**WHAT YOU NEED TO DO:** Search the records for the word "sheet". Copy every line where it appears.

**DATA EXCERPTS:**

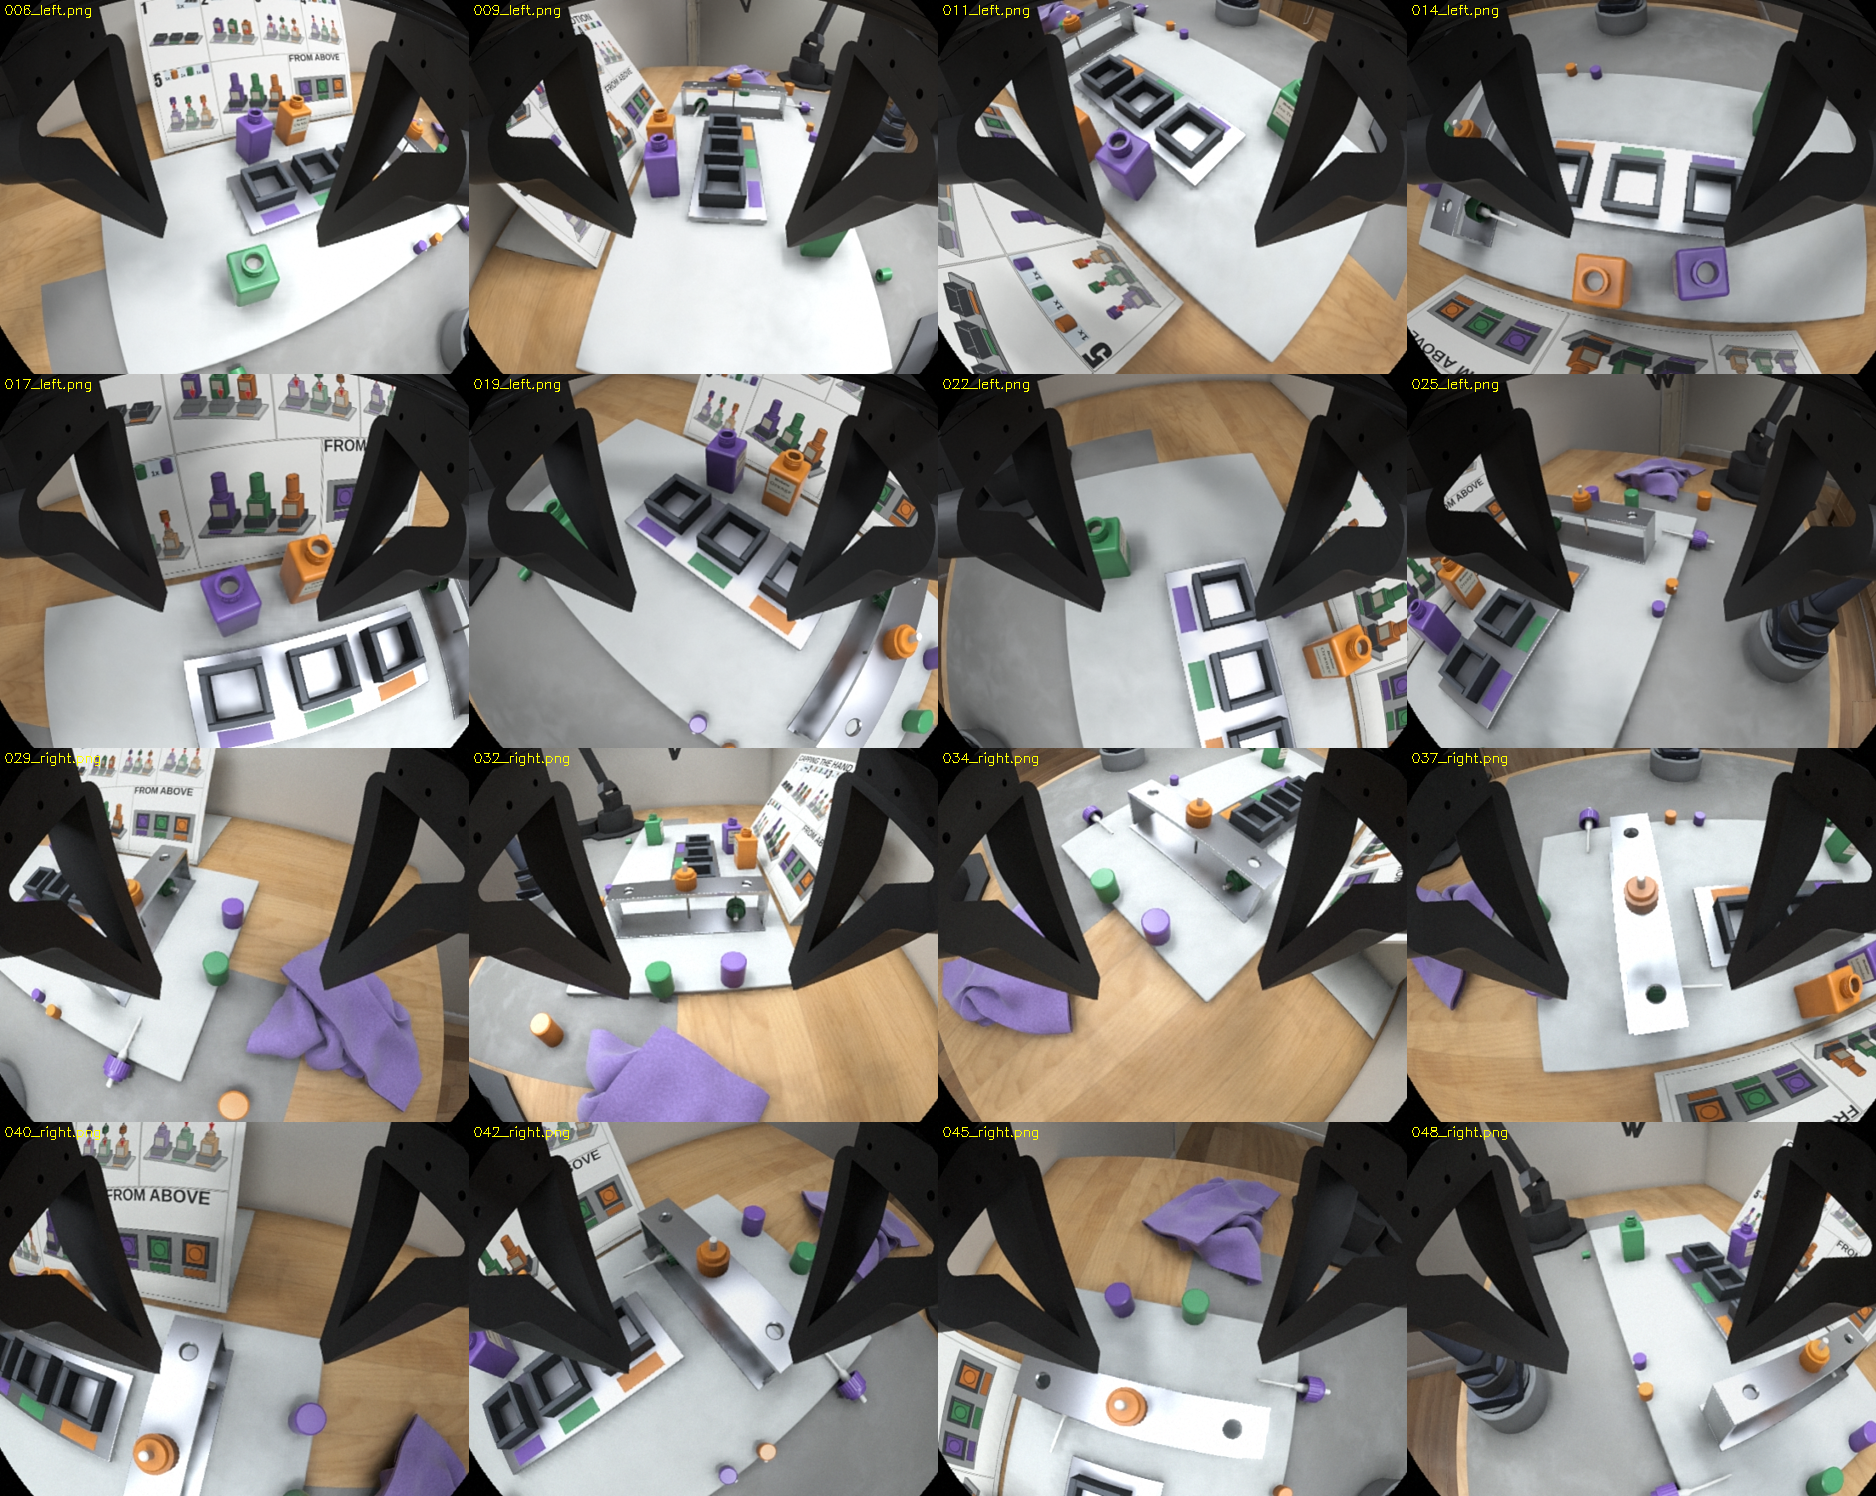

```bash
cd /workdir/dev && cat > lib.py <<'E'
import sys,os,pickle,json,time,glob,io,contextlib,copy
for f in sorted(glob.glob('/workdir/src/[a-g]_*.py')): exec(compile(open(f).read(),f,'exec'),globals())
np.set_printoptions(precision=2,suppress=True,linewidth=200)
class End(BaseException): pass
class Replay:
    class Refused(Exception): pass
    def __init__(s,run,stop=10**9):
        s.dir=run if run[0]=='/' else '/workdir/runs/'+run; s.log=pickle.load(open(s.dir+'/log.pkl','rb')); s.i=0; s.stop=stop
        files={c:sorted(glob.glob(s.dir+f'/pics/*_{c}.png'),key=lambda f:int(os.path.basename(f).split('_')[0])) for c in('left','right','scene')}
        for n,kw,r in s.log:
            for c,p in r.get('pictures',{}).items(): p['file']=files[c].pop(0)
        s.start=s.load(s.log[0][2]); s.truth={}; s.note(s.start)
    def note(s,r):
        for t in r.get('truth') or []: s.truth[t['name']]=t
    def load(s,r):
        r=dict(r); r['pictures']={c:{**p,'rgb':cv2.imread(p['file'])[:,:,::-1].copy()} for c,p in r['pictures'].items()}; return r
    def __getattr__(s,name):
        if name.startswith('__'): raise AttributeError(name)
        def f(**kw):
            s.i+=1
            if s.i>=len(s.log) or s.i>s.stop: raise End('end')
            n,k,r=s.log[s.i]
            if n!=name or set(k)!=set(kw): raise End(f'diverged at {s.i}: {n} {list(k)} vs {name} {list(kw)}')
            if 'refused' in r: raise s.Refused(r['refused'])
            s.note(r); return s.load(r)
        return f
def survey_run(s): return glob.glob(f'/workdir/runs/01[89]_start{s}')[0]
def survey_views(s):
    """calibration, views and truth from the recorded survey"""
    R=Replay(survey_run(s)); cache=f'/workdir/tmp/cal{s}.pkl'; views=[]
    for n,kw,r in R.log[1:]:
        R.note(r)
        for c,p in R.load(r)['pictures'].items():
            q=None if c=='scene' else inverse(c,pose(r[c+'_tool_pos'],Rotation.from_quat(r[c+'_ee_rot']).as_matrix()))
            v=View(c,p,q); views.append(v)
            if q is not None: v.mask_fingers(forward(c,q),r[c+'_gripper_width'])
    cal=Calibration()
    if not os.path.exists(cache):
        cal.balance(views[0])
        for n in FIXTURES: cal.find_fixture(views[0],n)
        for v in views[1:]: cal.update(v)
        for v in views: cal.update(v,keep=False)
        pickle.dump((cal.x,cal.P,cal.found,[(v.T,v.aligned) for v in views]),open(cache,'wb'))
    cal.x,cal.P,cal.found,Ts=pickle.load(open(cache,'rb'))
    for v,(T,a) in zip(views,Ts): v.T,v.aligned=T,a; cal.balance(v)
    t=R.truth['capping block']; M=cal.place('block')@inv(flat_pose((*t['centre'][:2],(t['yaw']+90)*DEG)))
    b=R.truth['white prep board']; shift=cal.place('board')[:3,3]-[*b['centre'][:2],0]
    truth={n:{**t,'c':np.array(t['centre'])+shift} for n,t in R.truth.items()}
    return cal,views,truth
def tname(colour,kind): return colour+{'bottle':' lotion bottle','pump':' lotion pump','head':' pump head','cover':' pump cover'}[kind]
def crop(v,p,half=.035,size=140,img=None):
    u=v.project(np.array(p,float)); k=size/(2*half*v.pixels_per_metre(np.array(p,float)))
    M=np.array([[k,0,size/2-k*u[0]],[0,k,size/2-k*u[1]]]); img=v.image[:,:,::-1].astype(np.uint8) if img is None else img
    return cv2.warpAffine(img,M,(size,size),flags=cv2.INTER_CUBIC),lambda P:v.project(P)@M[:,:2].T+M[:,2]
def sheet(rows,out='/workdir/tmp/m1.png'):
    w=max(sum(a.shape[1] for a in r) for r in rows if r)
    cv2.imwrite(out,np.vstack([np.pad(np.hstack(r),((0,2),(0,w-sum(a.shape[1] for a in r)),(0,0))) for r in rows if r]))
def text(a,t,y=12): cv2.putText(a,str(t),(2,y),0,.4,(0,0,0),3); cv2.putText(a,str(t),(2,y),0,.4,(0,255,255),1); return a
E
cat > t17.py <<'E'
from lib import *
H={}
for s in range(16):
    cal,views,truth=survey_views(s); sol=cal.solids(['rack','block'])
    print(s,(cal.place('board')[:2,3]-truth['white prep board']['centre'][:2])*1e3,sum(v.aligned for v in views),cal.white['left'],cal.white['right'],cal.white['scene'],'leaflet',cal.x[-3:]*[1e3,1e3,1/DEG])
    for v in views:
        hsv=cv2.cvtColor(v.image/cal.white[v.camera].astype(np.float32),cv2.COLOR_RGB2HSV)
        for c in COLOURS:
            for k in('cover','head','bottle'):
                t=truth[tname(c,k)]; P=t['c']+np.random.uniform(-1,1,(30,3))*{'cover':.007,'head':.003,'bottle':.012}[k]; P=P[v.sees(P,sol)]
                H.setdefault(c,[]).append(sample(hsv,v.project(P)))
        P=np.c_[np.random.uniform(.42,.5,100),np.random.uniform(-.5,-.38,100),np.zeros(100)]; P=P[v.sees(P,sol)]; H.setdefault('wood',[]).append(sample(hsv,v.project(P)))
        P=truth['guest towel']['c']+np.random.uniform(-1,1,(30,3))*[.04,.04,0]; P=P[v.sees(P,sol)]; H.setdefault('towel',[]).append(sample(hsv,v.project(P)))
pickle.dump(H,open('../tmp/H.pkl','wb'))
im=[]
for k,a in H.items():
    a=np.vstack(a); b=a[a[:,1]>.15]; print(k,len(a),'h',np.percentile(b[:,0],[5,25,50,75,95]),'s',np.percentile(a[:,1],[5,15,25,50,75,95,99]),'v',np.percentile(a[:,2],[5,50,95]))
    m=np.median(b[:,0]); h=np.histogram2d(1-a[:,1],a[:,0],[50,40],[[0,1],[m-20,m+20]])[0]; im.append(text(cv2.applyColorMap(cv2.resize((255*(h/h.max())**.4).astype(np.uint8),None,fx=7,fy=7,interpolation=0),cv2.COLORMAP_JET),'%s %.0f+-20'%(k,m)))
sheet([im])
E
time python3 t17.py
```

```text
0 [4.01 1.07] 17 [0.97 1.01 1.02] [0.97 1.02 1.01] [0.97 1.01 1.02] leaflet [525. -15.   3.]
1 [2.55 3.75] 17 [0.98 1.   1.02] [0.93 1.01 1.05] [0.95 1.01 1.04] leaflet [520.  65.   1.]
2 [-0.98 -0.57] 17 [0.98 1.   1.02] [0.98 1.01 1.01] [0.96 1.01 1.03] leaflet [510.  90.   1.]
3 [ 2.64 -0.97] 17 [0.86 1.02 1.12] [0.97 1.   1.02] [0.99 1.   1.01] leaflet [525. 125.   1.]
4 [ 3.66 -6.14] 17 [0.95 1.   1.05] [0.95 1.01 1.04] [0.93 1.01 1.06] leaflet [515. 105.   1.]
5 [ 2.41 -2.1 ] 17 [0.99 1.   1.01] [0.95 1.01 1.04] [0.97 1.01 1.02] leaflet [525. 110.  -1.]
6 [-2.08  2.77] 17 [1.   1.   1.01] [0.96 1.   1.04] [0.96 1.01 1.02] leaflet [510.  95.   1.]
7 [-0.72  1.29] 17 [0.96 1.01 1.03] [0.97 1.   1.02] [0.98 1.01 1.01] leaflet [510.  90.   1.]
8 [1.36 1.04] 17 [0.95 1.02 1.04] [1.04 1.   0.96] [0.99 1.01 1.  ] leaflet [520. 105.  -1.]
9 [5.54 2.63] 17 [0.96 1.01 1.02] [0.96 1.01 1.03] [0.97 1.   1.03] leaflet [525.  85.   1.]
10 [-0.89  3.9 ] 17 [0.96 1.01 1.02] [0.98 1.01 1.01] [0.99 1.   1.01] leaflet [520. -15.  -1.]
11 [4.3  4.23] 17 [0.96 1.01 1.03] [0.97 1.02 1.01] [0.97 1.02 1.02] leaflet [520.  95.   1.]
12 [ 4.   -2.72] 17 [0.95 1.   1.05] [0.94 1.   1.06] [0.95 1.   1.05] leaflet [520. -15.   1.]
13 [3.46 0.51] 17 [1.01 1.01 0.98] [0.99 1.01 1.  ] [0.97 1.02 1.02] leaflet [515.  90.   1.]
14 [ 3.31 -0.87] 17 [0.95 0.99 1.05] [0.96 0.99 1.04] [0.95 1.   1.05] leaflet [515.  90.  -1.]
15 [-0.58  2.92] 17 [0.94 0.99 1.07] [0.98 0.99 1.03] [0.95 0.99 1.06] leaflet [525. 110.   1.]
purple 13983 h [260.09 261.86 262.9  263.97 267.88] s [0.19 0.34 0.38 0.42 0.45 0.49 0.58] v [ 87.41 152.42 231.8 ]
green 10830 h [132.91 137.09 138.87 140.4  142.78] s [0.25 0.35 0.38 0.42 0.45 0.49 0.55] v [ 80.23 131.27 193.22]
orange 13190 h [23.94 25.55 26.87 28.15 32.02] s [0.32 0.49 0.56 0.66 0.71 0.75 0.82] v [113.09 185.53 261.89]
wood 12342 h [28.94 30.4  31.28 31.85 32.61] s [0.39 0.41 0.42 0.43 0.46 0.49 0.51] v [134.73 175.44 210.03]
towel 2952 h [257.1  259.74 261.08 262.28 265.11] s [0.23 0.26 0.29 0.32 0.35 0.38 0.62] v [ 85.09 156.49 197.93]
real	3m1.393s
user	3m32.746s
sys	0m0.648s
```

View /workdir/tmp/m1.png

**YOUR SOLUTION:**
def sheet(rows,out='/workdir/tmp/m1.png'):
sheet([im])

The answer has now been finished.